Table 1 Basic chemical and physical properties of two soils and the biochar-amended soils

In the biochar-amended CL and SL soil, the CO2 sorption greatly increased and reached to 11.8–16.7 mg g−1 and 5.80–12.7 mg g−1, respectively, with 20.8%–75.0% and 23.6%–164% increase relative to CL and SL soils alone (Fig. 1a, b). The results suggested that the input of biochar promoted the soils for CO2 sorption. Meanwhile, the more increase of CO2 sorption capacity by SL after biochar application was due to the high pH and more increased SSA (Table 1) in the SL soils, which help more CO2 dissolution and sorption in soil. Further observation found that the CO2 sorption capacity in the biochar-amended soils varied with the different biochar, Ca-rich biochar (CBC)-amended soil demonstrated the highest sorption followed by Mg-rich biochar (MBC)>Fe-rich biochar (FBC) ~ BC alone. The similar trends for the CO2 sorption capacity were observed in biochar alone (Supplementary Fig. 1). It means that biochar played a crucial role in determining the sorption of CO2 by biochar-amended soil. Obviously, the SSA is not a key factor for CO2 sorption since the soil amended by the MBC with the highest SSA did not show the highest sorption of CO2 (Table 1 and Fig. 1a, b). The CBC contained high Ca-bearing minerals (Supplementary Fig. 2), which was conducive to the surface adhesion of CO2 after its amendment in soil. Parsons et al. (2004)27 also noted that the Ca-mineral-rich basalt in dry valley soils could contribute to the high uptake of CO2 through the Ca carbonate process. Although the FBC has a larger SSA and micropore volume than pristine BC, preferring to sorption of CO2 (Supplementary Table 1), pH decrease in the FBC amended soil (Table 1) is not favorable for the sorption and dissolution of CO218, therefore, the CO2 sorption by FBC amended soil was comparable to the BC amended soil (Fig. 1).
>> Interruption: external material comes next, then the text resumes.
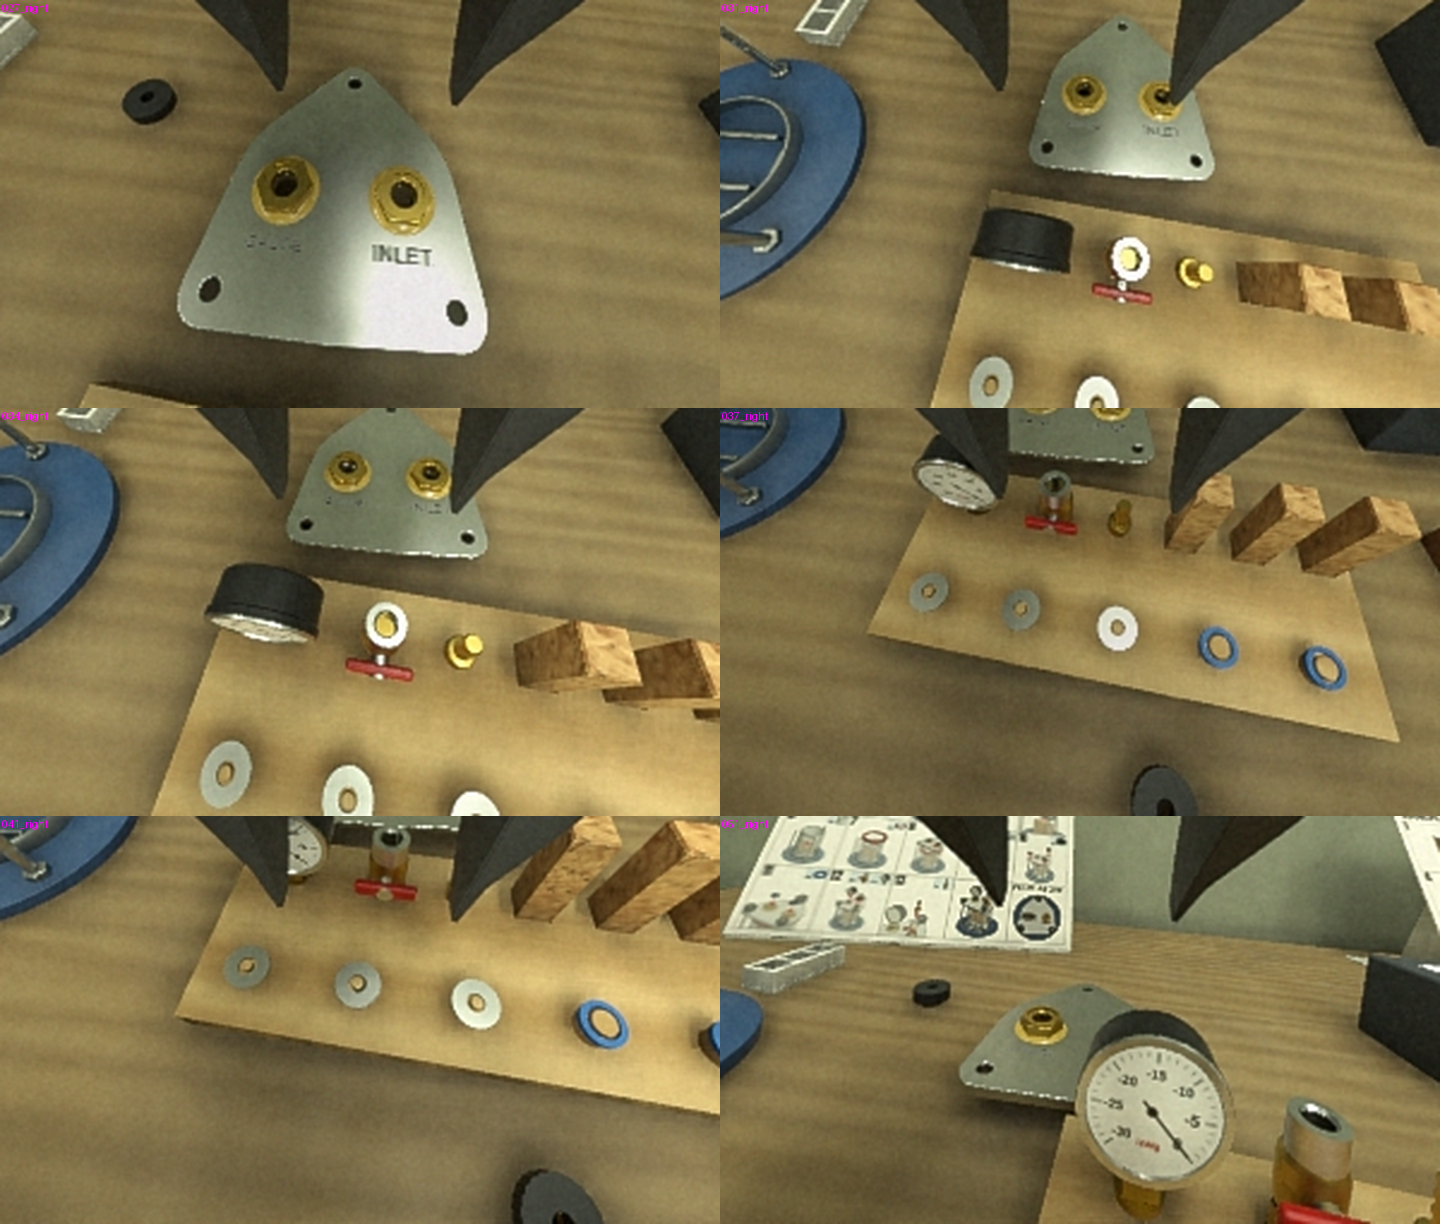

Further, we compared the actual experimental values with the calculation results. The calculation results were obtained by summing the CO2 sorption capacity of biochar alone (Supplementary Fig. 1) and soil alone (Fig. 1) according to the mixing ratio (5% wbiochar:wsoil) of biochar and soil. The experimental results agreed well with the calculated one for most soils, except for CBC-amended soil (Fig. 1c, d). The sorption capacity of CO2 by CBC-amended soil was much lower in the experiment than that in the calculation. This is because CBC not only has the strongest CO2 sorption capacity, but also can continuously increase in a relatively long time, compared with other biochar (Supplementary Fig. 1). However, after biochar enters the soil, it can quickly interact with soil components28, fill or wrap on the surface of biochar (Fig. 2), thereby inhibiting the continuous increase of CO2 sorption by biochar, making the experimental value of CO2 sorption by CBC-amended soil smaller than the calculated value (Fig. 1). Despite the influence of soil minerals, CBC-amended soil can still have the highest CO2 sorption capacity (Fig. 1). Of course, the application of other biochar also affected by the wrapping of soil minerals (Fig. 2), but their sorption can quickly reach a plateau (Supplementary Fig. 1), so the influence of soil mineral wrapping may not be significant for total CO2 sorption. The differences between calculated and experimental results suggested the occurrence of interactions between biochar and soil, which affected CO2 adsorption. We further performed batch equilibrium experiments to explore the mechanism for CO2 sorption.

Fig. 2: Surface morphology and elements distribution of biochar particles extracted from the amended soils after CO2 sorption.
figure 2

a Ca-enriched biochar (CBC) particle amended in clay loam soil (CL). b Ca-enriched biochar (CBC) particle amended in sandy loam soil (SL). c Mg-enriched biochar (MBC) particle amended in clay loam soil (CL). d Mg-enriched biochar (MBC) particle amended in sandy loam soil (SL). The white short lines in (a, c) are on a 50μm scale, and the white short lines in (b, d) are on a 25μm scale. C, O, Ca, Mg, Si, Al, and Fe diagrams represent the distribution of carbon, oxygen, calcium, magnesium, silicon, aluminum, and iron on the surface of biochar particles, respectively.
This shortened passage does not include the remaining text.